Le projet LPP21 abordé par le Conseil national en décembre reprenait point par point le « compromis des partenaires sociaux » élaboré en 2019. Une baisse brutale et massive du taux de conversion (de 6,8% à 6 d’un seul coup), entraînant une baisse des rentes d’environ 12%. Baisse partiellement compensée par une forte augmentation de la capitalisation (cotiser beaucoup plus pour simplement maintenir le niveau de sa rente) et par l’introduction d’un supplément de rente financé solidairement (un peu comme dans l’AVS, les revenus élevés cotisent davantage).
Mais la droite s’est montrée très arrogante et a méthodiquement détricoté un compromis déjà totalement inacceptable. Le supplément de rente financé solidairement a été balayé. La droite ne veut pas d’une mini-AVS dans le 2e pilier. Elle le remplace par un supplément médiocre basé sur le principe de l’imputation. Ne pourront en bénéficier que les personnes dont le niveau de rentes ne dépasse pas le minimum LPP, ou ne le dépasse que de très peu. Cela ne concernera qu’une minorité.
Le conseil national a voté deux autres mesures provoquant un renforcement de la capitalisation. Il augmente la partie du salaire obligatoirement assurée et abaisse le seuil d’accès au 2e pilier à 12’548 francs (au lieu de 21’330). La Verte Léonore Porchet applaudit en signalant « qu’il est primordial de permettre aux femmes et aux travailleuses à temps partiel de profiter du 2e pilier ». Elle ne perçoit pas que la capitalisation ne profite qu’aux revenus supérieurs. La droite met encore une couche anti-jeune en faisant débuter l’obligation de cotiser à 20 ans (25 actuellement) et en augmentant la cotisation de 7 à 9% jusqu’à 35 ans.
Le compromis que l’Union syndicale suisse avait élaboré avec l’Union patronale est flingué, il n’en reste pratiquement plus que la baisse massive du taux de conversion. Pierre-Yves Maillard est dépité : »Le mépris pour l’Union patronale suisse est total – je suis choqué de voir la manière dont cette organisation est traitée par les partis de droite ». Au nom du groupe socialiste, Barbara Gysi réagit :« Nous ne soutenons la baisse du taux de conversion à 6% que dans le cadre du compromis des partenaires sociaux.
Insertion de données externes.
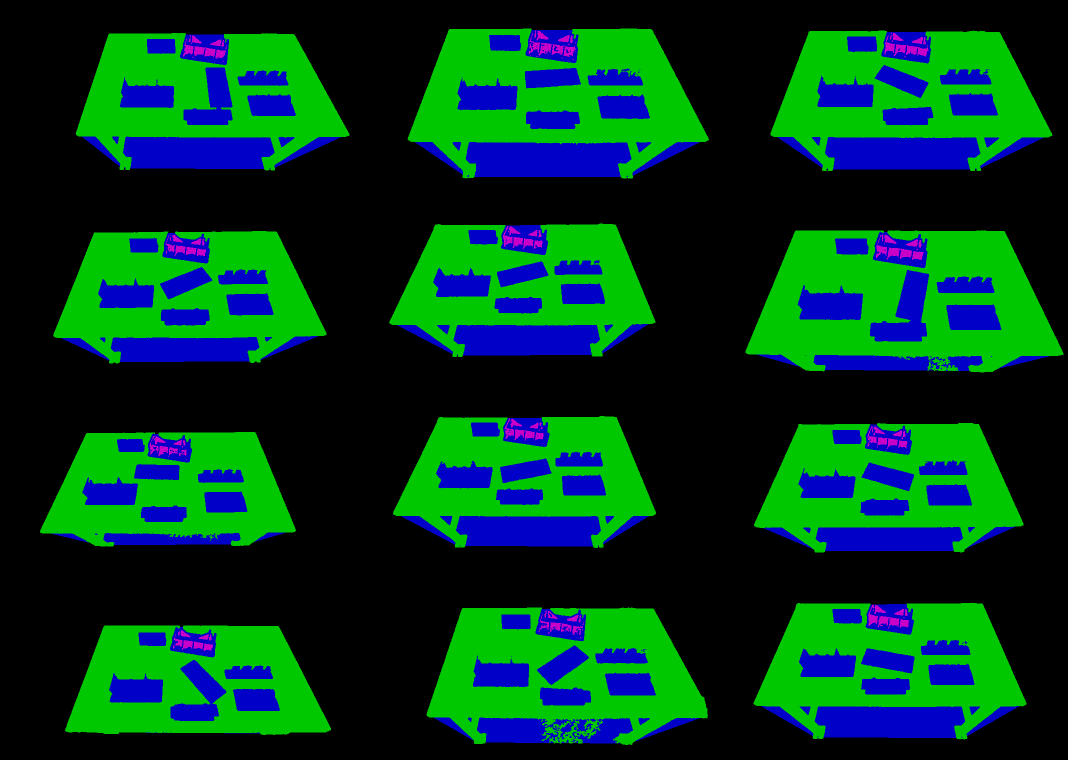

Mais la situation a changé. C’est pourquoi nous soutiendrons la proposition de la collègue Prezioso et plaiderons pour 6,4% ». La proposition d’EàG de coupler une baisse modérée du taux de conversion à l’introduction d’un supplément de rente financé solidairement a été rejeté par 126 voix contre 61, dans le cadre d’un classique vote gauche-droite.
Il y aura donc probablement, comme contre AVS21, un référendum largement soutenu par la gauche et les syndicats contre LPP21. On voit mal en effet comment le Conseil des Etats pourrait l’année prochaine remettre en selle le compromis dit des partenaires-sociaux. C’est bien ce qui désole Alain Berset, qui prévient que sans réforme convenable du 2e pilier, « il sera encore plus difficile de réunir une majorité pour la réforme du 1er pilier ».
Les choses sont désormais relativement claires : le préalable à une réforme des retraites favorable à la majorité de la population, c’est la chute d’AVS21 et de LPP21 en votation populaire. Nous devons coupler notre refus à AVS21 et à la LPP21 avec la seule option possible, juste, solidaire et écologique : l’intégration du 2e pilier à l’AVS. Nous déposerons une initiative parlementaire à ce sujet lors de la session de mars 2022.